Anthropic sent senior technical staff to Washington to resolve the Mythos export-control dispute after Amazon CEO Andy Jassy triggered the shutdown
Anthropic flew senior technical staff to Washington and opened a round of virtual and in-person meetings with White House officials on June 14, 2026, in an effort to end the export-control crisis that has kept Fable 5 and its underlying Mythos 5 model offline since June 12. A separate Fortune report published the same day named Amazon CEO Andy Jassy as the person whose warning to senior administration officials set the shutdown in motion.
What happened
The immediate trigger, per Fortune, was a demonstration by Amazon researchers who used a series of prompts to extract Mythos-class model outputs related to cyberattacks in ways that Fable 5's safeguards were supposed to block. Jassy passed those findings to senior administration officials before the Commerce Department acted.

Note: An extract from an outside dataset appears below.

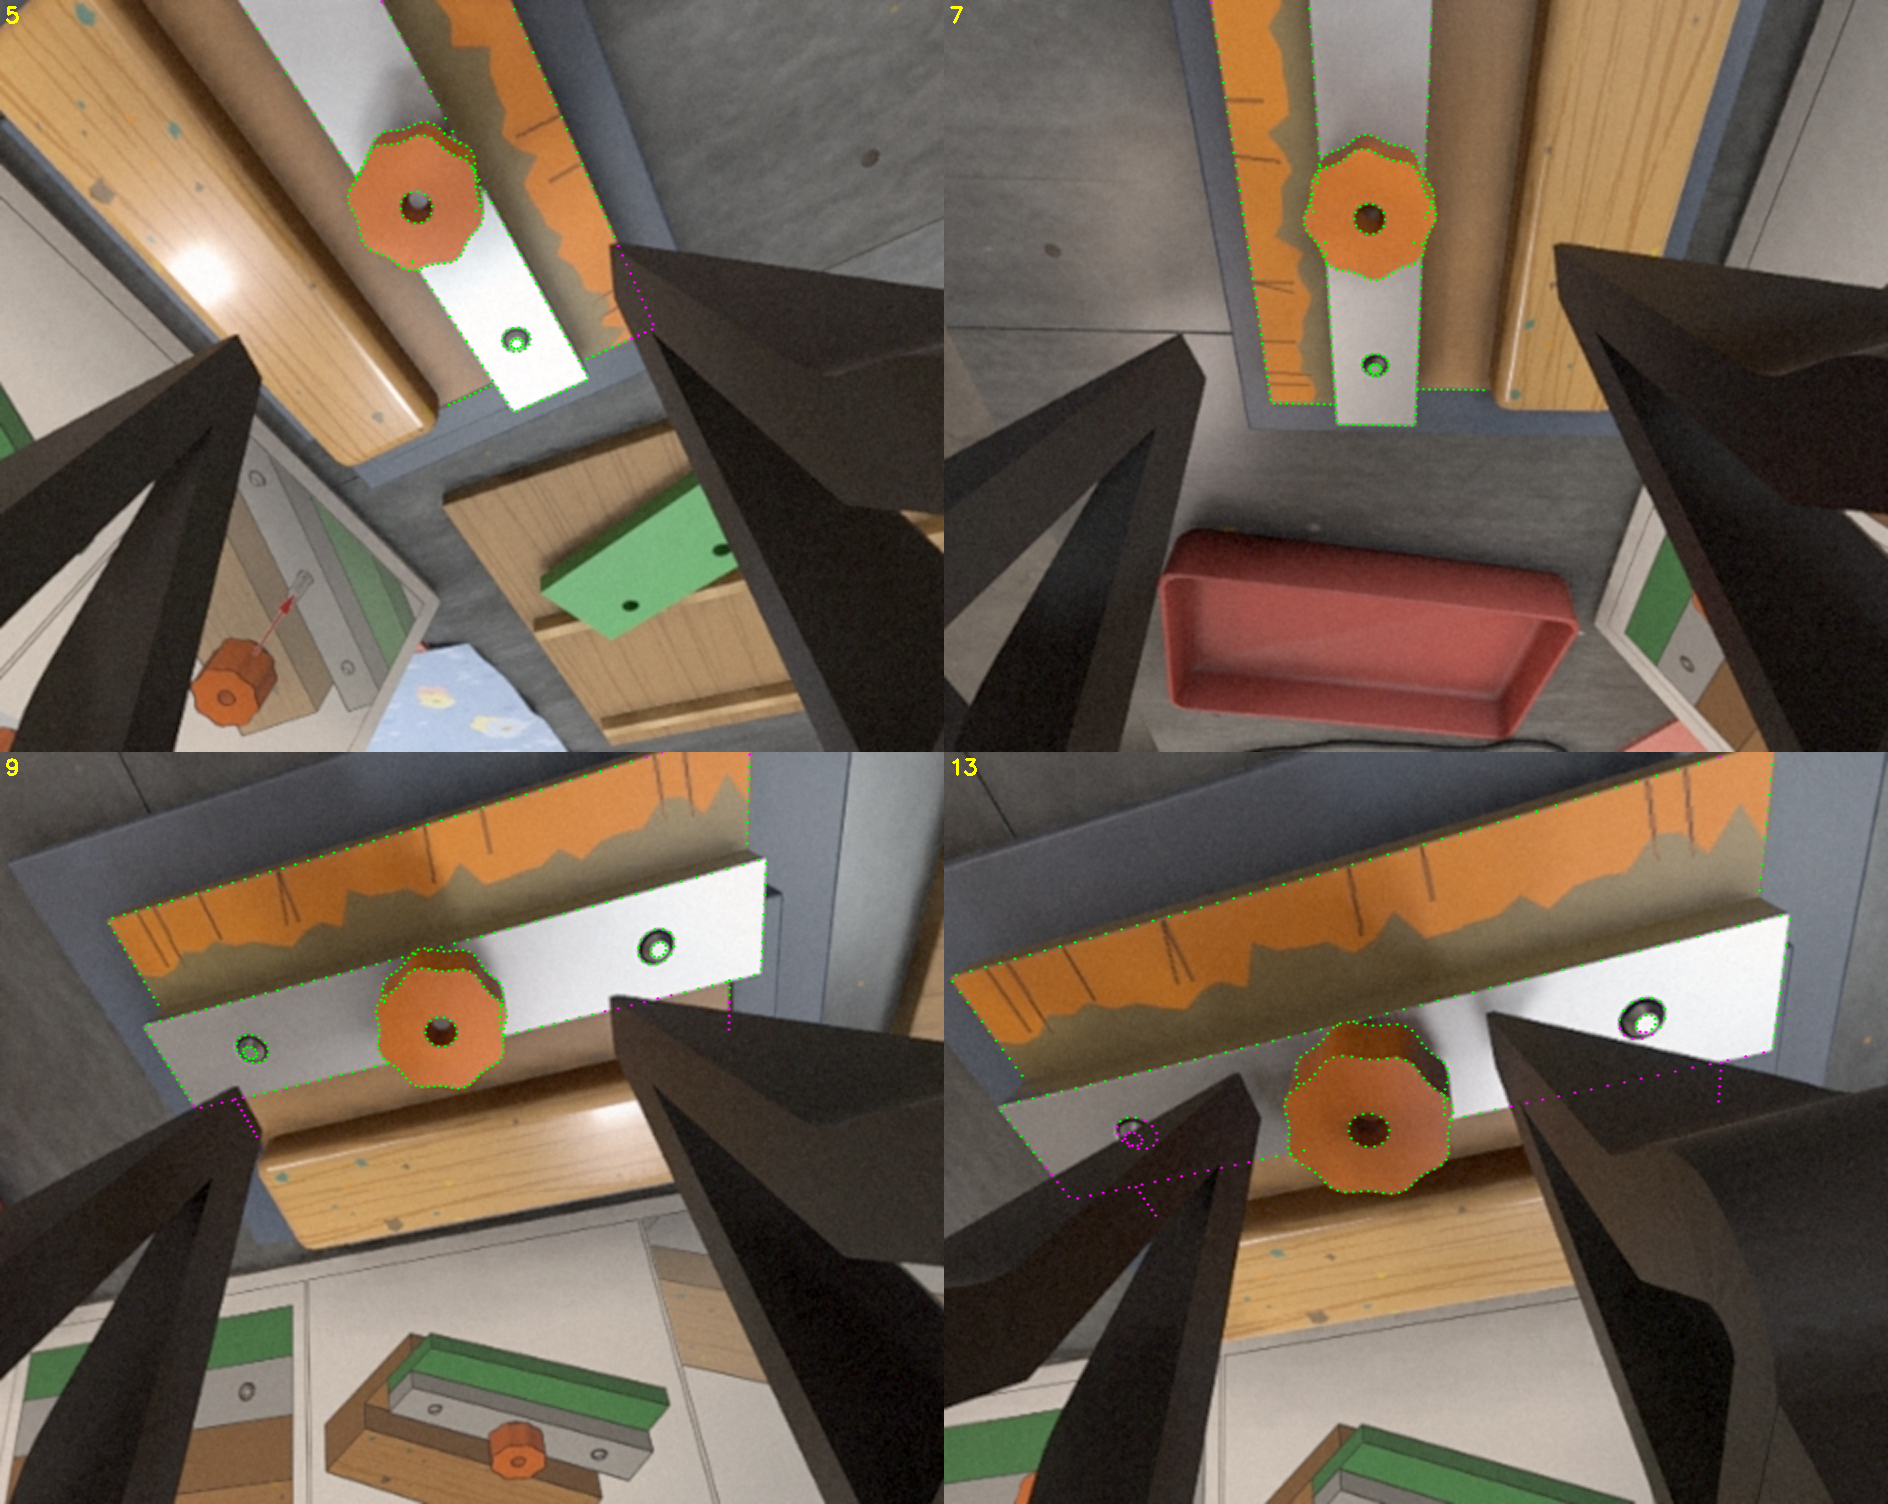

Whether Amazon conducted the tests on its own initiative or at the government's request remained unclear at publication time. An Amazon spokesperson told Fortune: "As a leading cloud provider that serves a large number of private and public sector customers, it's not uncommon for governments to seek our counsel on potential security risks. When they occur, we don't share the details of these discussions."
Anthropic received the Commerce Department directive at 5:21 pm Eastern Time on June 12, per Anthropic's own blog post, and said the letter did not provide specific details of the government's national security concern. The company was reportedly given 90 minutes to pull both models. Because the directive barred distribution to any foreign national, including non-citizen employees inside the US, Anthropic concluded it had no choice but to disable the models for all users. Its less powerful Claude models, including Claude Opus 4.8, were not affected.
On June 14, Axios reported that Anthropic's technical staff had held virtual meetings with White House officials since the administration's initial outreach the previous Friday, and that sources on both sides said they were eager to resolve the matter. Administration officials had previously claimed Anthropic had not engaged seriously, a characterization the Axios source disputed.
Why it matters
The shutdown is the first time the US government has applied national security export controls to block access to a commercial AI model already in broad public use, per Fortune's June 13 reporting. The scale is significant: the controls affected not just users outside the US but also non-citizens working inside the country, a category that includes a substantial portion of the AI industry's workforce.
For Anthropic specifically, the timing is acute. The company confidentially filed for a public listing earlier in June at a reported valuation of $965 billion, per Fortune. A prolonged shutdown of its most capable models, or any signal that government action could routinely disrupt model access, creates a material risk question for prospective investors.
The episode also sharpened a long-running political fight. The Trump administration designated Anthropic a "supply chain risk" for Pentagon contractors in early March after the company declined contract terms allowing its models to be used for "all lawful purposes," citing concerns about autonomous weapons and mass domestic surveillance. Anthropic is challenging that designation in court. White House AI adviser David Sacks, who has repeatedly clashed with Anthropic publicly, offered his own account of the Fable 5 dispute over the weekend: he said a trusted partner of both Anthropic and the government had identified a jailbreak, that Amodei was asked to fix the issue or withdraw the model, and that Amodei refused. Anthropic has not confirmed that framing.
The reaction outside the US was swift. Former French Prime Minister Edouard Philippe called AI "critical infrastructure" that others can "unplug," per Euronews. UK MP Al Carns noted that British hospitals and researchers had been using Fable 5 before it went dark. Canadian Prime Minister Mark Carney cited the episode as evidence of the risks of depending on US AI providers.
Context and reactions
Anthropic's public position is that the jailbreak Amazon discovered was narrow, unlocking Mythos cybersecurity capabilities in one specific configuration rather than defeating all of Fable 5's safeguards broadly. The company also argued, in its June 12 blog post, that the same technique could elicit comparable outputs from other publicly available models including OpenAI's GPT-5.5, none of which faced similar controls.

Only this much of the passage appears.